CS 1: Lecture 27 – Array Patterns, Part 2

November 10, 2017 by Chris Johnson. Filed under cs1, cs145, cs148, fall 2017, lectures.

Dear students,

Last time we started looking at a few array patterns: map, linear search, and optimize. Today we visit the last of these: the accumulate pattern. Accumulation algorithms collect all the data up into one big value. Finding the sum, mean, and product of a bunch of numbers fits this description.
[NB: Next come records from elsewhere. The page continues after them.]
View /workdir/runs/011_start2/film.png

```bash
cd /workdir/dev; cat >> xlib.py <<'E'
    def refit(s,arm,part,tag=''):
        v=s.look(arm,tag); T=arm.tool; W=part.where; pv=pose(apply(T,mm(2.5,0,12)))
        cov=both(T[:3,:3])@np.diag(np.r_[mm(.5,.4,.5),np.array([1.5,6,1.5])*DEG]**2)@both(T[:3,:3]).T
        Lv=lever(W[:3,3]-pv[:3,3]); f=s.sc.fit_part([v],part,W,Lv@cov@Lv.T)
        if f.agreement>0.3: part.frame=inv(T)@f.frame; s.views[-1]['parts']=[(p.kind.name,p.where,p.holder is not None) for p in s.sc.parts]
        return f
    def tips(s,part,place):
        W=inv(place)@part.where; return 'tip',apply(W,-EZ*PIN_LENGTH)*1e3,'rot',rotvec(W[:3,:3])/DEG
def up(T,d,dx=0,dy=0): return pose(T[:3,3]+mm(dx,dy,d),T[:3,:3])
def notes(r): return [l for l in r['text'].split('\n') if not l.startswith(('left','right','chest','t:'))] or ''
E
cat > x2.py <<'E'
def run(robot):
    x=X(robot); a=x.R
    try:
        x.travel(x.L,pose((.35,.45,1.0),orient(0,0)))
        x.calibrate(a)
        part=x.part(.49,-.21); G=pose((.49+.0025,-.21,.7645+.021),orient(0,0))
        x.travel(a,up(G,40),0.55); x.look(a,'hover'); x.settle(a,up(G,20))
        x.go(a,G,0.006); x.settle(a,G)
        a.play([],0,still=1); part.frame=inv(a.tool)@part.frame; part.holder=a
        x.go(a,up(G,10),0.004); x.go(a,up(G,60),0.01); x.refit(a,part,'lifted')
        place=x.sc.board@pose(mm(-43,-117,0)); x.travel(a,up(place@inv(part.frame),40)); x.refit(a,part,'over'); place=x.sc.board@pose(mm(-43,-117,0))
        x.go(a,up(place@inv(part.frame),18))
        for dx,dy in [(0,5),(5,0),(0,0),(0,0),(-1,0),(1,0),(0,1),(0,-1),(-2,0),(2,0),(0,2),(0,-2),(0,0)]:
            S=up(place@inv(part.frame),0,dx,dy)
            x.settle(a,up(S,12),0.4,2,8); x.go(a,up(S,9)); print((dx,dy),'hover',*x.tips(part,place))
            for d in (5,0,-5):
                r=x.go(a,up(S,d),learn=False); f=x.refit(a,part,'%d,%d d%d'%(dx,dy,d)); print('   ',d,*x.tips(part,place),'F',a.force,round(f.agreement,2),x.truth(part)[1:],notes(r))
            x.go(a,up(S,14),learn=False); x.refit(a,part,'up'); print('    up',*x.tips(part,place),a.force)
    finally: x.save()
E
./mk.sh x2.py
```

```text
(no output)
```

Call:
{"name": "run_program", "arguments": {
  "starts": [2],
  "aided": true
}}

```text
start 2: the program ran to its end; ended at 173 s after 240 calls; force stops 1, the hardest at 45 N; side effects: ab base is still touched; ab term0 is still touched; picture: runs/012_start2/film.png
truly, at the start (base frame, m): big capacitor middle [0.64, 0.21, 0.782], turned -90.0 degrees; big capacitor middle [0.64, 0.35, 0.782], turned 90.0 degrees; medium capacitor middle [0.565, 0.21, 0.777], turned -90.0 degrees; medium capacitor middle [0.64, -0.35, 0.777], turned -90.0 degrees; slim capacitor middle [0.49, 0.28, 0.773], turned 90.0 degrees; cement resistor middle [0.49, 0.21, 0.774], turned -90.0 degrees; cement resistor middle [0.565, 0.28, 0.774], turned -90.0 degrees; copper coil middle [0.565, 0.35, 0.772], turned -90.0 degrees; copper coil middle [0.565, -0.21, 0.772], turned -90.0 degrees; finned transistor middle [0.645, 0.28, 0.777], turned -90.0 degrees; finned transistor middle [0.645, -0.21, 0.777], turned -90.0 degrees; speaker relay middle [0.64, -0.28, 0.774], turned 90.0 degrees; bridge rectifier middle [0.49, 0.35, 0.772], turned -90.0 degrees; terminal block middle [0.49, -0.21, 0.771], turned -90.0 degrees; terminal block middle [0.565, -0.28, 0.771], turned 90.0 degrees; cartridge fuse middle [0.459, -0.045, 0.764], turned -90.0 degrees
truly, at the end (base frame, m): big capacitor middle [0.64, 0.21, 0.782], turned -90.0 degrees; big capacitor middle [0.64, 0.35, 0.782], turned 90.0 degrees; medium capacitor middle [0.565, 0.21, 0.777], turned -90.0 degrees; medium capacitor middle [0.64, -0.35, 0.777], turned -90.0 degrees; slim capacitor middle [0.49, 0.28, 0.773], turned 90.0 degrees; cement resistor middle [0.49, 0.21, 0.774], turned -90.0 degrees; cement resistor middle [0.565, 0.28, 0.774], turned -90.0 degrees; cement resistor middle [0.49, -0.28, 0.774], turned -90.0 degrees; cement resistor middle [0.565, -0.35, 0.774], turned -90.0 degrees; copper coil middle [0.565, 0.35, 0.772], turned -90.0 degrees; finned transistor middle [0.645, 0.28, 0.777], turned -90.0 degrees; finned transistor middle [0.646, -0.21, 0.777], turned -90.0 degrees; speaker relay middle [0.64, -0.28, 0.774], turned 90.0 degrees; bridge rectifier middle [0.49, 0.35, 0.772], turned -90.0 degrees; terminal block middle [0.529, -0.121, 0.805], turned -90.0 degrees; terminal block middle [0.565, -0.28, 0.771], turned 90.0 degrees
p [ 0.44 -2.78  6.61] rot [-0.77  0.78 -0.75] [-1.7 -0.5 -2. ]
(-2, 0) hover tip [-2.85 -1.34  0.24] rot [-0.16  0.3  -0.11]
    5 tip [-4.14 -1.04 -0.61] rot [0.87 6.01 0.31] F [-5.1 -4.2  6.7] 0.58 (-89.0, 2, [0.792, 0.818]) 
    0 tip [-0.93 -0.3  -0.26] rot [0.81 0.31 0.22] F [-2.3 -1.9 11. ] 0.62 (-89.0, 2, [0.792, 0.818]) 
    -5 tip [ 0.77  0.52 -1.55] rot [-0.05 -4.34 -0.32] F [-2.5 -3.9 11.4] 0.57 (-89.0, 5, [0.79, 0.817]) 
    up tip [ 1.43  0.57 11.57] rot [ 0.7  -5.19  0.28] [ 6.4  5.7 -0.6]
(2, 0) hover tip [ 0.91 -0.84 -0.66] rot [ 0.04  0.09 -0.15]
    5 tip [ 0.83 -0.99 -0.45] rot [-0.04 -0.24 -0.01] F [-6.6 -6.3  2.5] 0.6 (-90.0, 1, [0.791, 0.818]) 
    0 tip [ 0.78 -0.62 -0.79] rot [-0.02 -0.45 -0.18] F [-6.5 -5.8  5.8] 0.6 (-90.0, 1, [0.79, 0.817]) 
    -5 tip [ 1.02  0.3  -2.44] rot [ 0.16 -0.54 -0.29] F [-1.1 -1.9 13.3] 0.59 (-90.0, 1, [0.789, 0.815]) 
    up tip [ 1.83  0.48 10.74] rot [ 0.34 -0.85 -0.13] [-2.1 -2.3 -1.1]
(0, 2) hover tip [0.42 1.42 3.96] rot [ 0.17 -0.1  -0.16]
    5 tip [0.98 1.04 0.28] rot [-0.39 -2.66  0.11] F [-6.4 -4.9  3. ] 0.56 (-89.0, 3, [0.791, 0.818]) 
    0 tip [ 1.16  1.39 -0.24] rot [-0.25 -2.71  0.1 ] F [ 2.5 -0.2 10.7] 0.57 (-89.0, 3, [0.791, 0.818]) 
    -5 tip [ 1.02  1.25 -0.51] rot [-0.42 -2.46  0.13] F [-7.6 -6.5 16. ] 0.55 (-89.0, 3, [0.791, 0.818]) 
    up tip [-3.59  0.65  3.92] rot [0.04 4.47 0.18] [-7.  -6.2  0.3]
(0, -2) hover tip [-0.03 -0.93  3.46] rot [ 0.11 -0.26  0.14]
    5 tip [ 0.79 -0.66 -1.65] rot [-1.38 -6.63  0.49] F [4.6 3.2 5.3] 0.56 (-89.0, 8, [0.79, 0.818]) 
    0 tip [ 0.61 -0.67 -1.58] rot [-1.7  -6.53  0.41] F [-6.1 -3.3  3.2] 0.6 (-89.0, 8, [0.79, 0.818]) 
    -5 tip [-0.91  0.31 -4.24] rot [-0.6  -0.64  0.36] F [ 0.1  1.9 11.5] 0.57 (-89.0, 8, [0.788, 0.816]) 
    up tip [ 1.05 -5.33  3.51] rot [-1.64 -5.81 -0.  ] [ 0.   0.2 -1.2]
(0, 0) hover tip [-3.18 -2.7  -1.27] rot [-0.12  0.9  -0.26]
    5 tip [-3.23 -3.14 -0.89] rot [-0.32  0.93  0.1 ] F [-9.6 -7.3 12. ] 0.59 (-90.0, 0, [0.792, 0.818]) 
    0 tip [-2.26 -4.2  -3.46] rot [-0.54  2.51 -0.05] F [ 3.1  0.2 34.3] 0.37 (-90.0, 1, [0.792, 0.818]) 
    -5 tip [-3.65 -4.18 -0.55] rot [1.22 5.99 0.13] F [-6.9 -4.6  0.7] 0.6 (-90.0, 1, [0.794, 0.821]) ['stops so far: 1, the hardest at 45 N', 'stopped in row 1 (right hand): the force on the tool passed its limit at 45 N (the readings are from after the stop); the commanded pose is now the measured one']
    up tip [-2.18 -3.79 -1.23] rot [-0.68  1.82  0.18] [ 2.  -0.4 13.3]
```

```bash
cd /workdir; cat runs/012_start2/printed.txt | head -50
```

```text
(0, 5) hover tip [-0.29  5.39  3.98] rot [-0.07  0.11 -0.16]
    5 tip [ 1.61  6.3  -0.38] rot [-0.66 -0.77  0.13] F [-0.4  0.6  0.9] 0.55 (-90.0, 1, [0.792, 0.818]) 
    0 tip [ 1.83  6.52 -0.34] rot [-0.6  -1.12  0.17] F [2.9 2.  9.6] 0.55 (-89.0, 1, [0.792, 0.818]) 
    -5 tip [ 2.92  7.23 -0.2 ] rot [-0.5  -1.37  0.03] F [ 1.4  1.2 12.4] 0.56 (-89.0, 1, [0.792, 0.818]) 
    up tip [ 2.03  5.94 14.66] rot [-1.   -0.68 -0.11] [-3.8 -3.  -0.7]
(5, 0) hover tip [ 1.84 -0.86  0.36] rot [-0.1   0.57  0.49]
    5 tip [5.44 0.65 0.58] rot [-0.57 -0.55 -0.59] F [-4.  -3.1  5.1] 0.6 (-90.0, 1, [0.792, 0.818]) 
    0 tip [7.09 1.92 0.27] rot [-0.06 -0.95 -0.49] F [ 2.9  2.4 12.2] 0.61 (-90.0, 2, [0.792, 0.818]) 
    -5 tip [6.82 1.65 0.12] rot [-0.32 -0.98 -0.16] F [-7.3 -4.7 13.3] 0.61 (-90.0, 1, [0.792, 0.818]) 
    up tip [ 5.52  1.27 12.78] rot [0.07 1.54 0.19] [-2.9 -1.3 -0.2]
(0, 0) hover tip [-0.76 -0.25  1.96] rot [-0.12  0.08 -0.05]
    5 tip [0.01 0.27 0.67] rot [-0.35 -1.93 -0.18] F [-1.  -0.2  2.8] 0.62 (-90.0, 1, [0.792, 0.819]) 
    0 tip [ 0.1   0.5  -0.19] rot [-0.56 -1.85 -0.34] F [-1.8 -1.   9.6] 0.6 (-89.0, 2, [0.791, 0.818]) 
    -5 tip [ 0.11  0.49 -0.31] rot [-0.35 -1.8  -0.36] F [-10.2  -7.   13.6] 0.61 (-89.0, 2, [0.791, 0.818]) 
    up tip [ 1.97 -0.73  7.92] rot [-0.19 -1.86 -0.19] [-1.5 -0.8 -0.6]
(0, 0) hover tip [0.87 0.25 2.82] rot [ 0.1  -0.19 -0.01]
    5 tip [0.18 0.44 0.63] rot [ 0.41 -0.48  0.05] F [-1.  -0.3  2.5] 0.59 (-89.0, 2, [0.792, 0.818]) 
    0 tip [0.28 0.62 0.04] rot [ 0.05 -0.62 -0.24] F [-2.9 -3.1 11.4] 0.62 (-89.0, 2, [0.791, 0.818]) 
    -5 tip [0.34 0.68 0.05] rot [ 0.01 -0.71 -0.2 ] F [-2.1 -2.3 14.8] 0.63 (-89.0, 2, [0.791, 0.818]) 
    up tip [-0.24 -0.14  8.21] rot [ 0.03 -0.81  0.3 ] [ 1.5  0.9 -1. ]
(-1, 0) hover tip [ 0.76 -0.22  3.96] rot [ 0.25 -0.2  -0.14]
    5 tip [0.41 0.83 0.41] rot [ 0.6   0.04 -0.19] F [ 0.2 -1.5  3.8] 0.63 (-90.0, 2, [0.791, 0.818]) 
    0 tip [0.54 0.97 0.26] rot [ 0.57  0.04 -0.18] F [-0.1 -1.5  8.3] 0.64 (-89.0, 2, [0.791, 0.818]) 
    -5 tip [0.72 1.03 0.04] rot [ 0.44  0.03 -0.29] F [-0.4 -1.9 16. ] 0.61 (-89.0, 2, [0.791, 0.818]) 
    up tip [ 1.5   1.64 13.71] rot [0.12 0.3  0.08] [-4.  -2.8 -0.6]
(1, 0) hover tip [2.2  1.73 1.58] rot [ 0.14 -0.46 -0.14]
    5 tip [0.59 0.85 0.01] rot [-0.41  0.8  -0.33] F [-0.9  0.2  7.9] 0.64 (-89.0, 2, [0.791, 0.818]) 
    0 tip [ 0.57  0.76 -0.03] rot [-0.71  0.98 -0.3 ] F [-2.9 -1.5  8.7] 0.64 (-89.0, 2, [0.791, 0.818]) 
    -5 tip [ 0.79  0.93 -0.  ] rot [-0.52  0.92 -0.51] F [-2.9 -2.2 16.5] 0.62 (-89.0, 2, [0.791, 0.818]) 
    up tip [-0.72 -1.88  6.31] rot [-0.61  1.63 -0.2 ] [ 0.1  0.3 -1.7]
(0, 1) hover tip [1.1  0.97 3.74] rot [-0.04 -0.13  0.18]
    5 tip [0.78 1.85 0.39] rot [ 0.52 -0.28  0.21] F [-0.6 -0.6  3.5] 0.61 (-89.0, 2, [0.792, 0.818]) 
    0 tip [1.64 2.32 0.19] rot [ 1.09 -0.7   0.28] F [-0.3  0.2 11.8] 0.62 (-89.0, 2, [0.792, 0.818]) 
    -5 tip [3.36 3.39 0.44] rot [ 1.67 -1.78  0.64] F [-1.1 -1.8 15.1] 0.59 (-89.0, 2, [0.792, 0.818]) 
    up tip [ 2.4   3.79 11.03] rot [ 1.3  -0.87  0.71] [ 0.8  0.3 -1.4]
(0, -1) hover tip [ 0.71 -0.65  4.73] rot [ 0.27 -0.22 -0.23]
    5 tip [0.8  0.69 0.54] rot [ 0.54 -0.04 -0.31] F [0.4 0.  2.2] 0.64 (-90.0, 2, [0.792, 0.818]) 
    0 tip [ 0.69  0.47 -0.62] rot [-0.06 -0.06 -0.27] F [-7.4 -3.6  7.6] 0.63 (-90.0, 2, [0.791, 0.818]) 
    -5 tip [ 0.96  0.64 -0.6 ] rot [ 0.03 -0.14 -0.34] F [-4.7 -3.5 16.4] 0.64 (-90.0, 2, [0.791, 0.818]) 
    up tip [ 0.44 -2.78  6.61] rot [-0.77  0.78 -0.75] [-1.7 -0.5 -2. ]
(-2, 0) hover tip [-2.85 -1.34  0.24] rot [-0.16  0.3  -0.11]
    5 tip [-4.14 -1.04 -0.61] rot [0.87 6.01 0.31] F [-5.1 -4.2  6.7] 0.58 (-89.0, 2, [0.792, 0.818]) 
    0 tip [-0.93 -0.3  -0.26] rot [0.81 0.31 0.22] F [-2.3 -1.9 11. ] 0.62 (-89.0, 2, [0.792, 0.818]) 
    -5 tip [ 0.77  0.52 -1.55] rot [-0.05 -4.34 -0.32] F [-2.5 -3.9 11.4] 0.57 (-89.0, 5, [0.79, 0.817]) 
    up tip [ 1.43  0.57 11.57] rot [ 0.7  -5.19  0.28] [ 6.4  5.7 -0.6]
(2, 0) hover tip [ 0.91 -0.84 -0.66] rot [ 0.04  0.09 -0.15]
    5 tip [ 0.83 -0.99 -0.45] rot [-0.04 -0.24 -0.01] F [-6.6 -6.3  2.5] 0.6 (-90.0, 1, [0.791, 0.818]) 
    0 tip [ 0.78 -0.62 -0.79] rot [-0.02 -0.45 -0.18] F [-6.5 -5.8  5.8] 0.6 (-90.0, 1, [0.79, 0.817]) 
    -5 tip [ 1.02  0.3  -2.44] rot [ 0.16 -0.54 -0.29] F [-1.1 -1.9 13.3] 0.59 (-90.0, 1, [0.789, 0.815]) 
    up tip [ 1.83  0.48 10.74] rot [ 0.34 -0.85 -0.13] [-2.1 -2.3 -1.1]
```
So does joining a bunch of strings, counting occurrences, checking if all items meet some criteria, and checking if any items meet some criteria. The accumulate pattern looks like this:

initialize runningValue
for each item
  accumulate item into runningValue

One of you asked how we could turn an array into a String without the square brackets that Arrays.toString inserts. We could write our own version:

public static String join(int[] numbers) {
  String series = "";

  for (int i = 0; i < numbers.length; ++i) {
    series += numbers[i];
  }

  return series;
}

But for {1, 2, 30}, this generates "1230". It’s hard to separate the numbers. Let’s change our loop to insert a comma:

for (int i = 0; i < numbers.length; ++i) {
  series += numbers[i];
}

But this generates "1,2,30,". That trailing comma probably shouldn’t be there. Let’s solve this with a loop-and-half:

series += numbers[0];
for (int i = 0; i < numbers.length; ++i) {
  series += "," + numbers[i];
}

But what if the array is empty? Let’s guard against that possibility:

if (numbers.length > 0) {
  series += numbers[0];
  for (int i = 0; i < numbers.length; ++i) {
    series += "," + numbers[i];
  }
}

As a second example of accumulate, let’s write a score21 method that computes a Blackjack score for a hand of cards given as an array of ints. Aces will be sent along as 1s, jacks as 11s, queens as 12s, and kings as 13—because, as we all know, kings are unlucky. Initially, let’s just count them all up without any regard for the rules:

public static int score21(int[] hand) {
  int sum = 0; 

  for (int i = 0; i < hand.length; ++i) {
    sum += hand[i];
  }

  return sum;
}

Now let’s consider that jacks, queens, and kings only contribute 10. We could write an if statement, or to avoid another level of indentation, we can use Math.min:

sum += Math.min(hand[i], 10);

The aces are a little tricky to count, so let’s actually not count them:

public static int score21(int[] hand) {
  int sumWithoutAces = 0; 

  for (int i = 0; i < hand.length; ++i) {
    if (hand[i] != 1) {
      sumWithoutAces += Math.min(hand[i], 10);
    }
  }

  return sumWithoutAces;
}

If this much works, then and only then should we move on to the harder part. Aces are tricky because they either count as 1 or 11. To write the code, it helps to realize that at most one ace can count as 11. Anything else shoots us past 21, which is affectionately called going bust. If we go bust, we lose. So, let’s just try counting the aces both ways. We’ll go with the score that gets us higher without going over 21:

public static int score21(int[] hand) {
  int sumWithoutAces = 0; 
  int nAces = 0;

  for (int i = 0; i < hand.length; ++i) {
    if (hand[i] != 1) {
      sumWithoutAces += Math.min(hand[i], 10);
    } else {
      ++nAces;
    }
  }

  if (nAces == 0) {
    return sumWithoutAces;
  } else if (sumWithoutAces + 11 + nAces - 1 <= 21) { // count one at 11, the rest at 1
    return sumWithoutAces + 11 + nAces - 1;
  } else { // count all at 1
    return sumWithoutAces + nAces;
  }
}

The first and third cases can be consolidated, but we’ll keep them explicitly separate for clarity. Humans matter as much as the machine.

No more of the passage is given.